Silêncio não é um filme fácil. É um filme, basicamente, sobre a fé levada às últimas consequências. E quando falo em consequências, estas estão lá sob as mais vis formas de tortura e persuasão, física e psicológica, infligidas sobre aqueles que ali estão para provar sua fé. Extremamente perturbador.
A jornada começa quando os padres Rodrigues (Andrew Garfield) e Garupe (Adam Driver) partem para o Japão a fim de resgatar aquele que era o mentor espiritual de ambos, padre Ferreira (Liam Neeson) em um Japão que promovia de forma institucional a perseguição contra o cristianismo que havia vivido naquele país, nos anos anteriores, um florescer admirável: 300 mil japoneses convertidos.
Nos minutos iniciais, temos uma amostra do tom amargo que vai nos acompanhar nas horas por vir: padres japoneses torturados e crucificados ao não negarem a fé, em uma árida e silenciosa paisagem, em Nagasaki.
Excelente do ponto de vista técnico (edição e fotografia impecáveis), é no uso do silêncio como a trilha sonora principal o que faz deste filme uma experiência verdadeiramente cinematográfica: desde a sequência de abertura, passando pelos momentos mais impactantes e mesmo naqueles onde a fé vacila (o que acontece principalmente com Rodrigues) o silêncio surge mais doloroso do que o mais estrondoso dos ruídos, interrompido apenas pelo uivo do vento e do quebrar das ondas, por uma ave solitária no céu ou mesmo pelo canto daqueles que, diante da morte, encontram forças para fazer da fé o seu último ato.
Essa tensão, onipresente, é parcialmente aliviada quando Kichijiro (Yosuke Kubozuka) surge em cena. O personagem, que inicialmente parece ser apenas um alívio cômico bobo, ganha profundidade conforme a história se desenrola. É uma espécie de Gollum católico, sempre tateando o caminho da redenção e da perdição.
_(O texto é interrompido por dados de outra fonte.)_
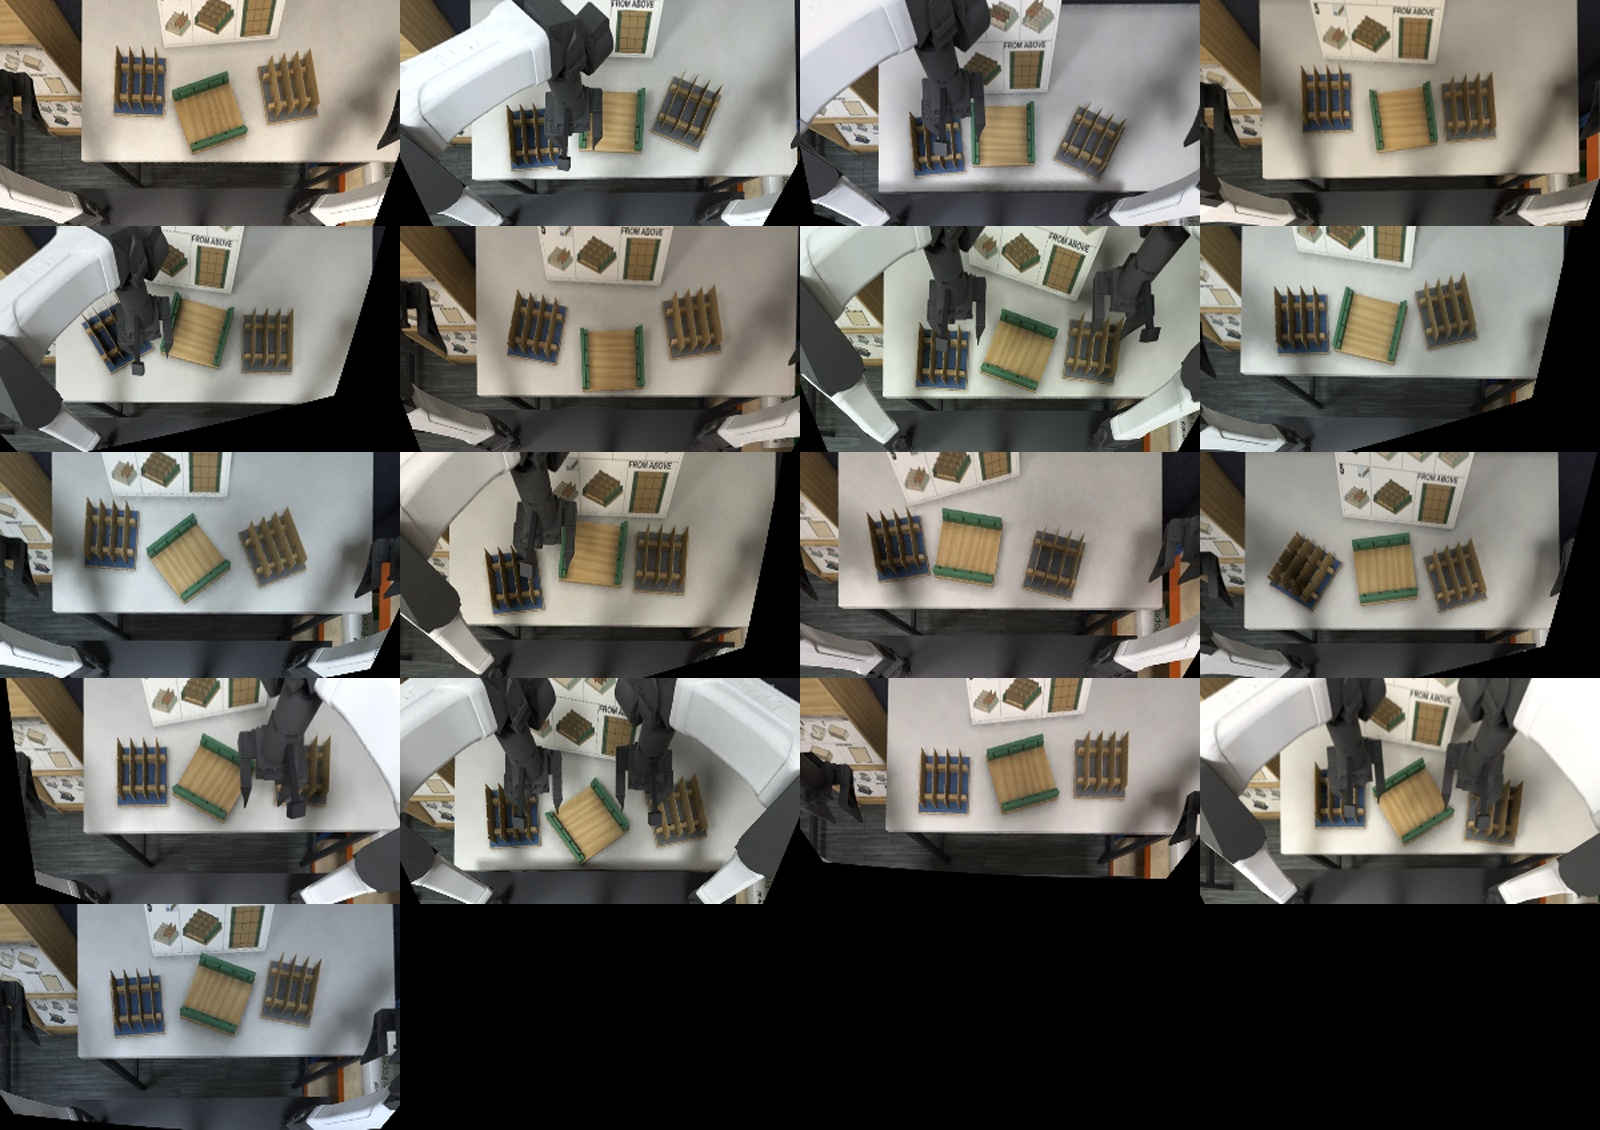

O filme, aliás, tem o mesmo impacto sobre não católicos? Difícil dizer. Em determinado momento, a mística dos ritos católicos se faz notar na carência que aquelas pessoas tinham em relação à missa. A simples presença de um padre, para os aldeões, já é vista como uma resposta de Deus. Finalmente haveria a oportunidade da participação plena nos mistérios da igreja. A mesma resposta de Deus parece ser difícil de ser notada por Rodrigues, que externa a realidade de um Deus silencioso, calado, insensível ao sofrimento daqueles dispostos a morrer em nome dEle.
Conclusão
E é esse silêncio, reforçado pelas escolhas técnicas de Scorsese, o principal questionamento do filme. Deus está em silêncio? Deus está insensível? Existe Deus? O filme não se propõe a resolver essas questões de maneira lógica, racional. No fim das contas, a resposta que o filme dá a esses questionamentos é bastante subjetiva: Ou Ele está em silêncio ou precisamos aprender a ouvir a Sua voz.
Silêncio (Silence, 2016)
Direção: Martin Scorsese
Elenco: Adam Driver, Liam Neeson, Andrew Garfield, Ciáran Hinds, Yosuke Kubosuka, Issei Ogata, Shin’ya Tsukamoto.
Baseado no livro de Shûsaku Endô.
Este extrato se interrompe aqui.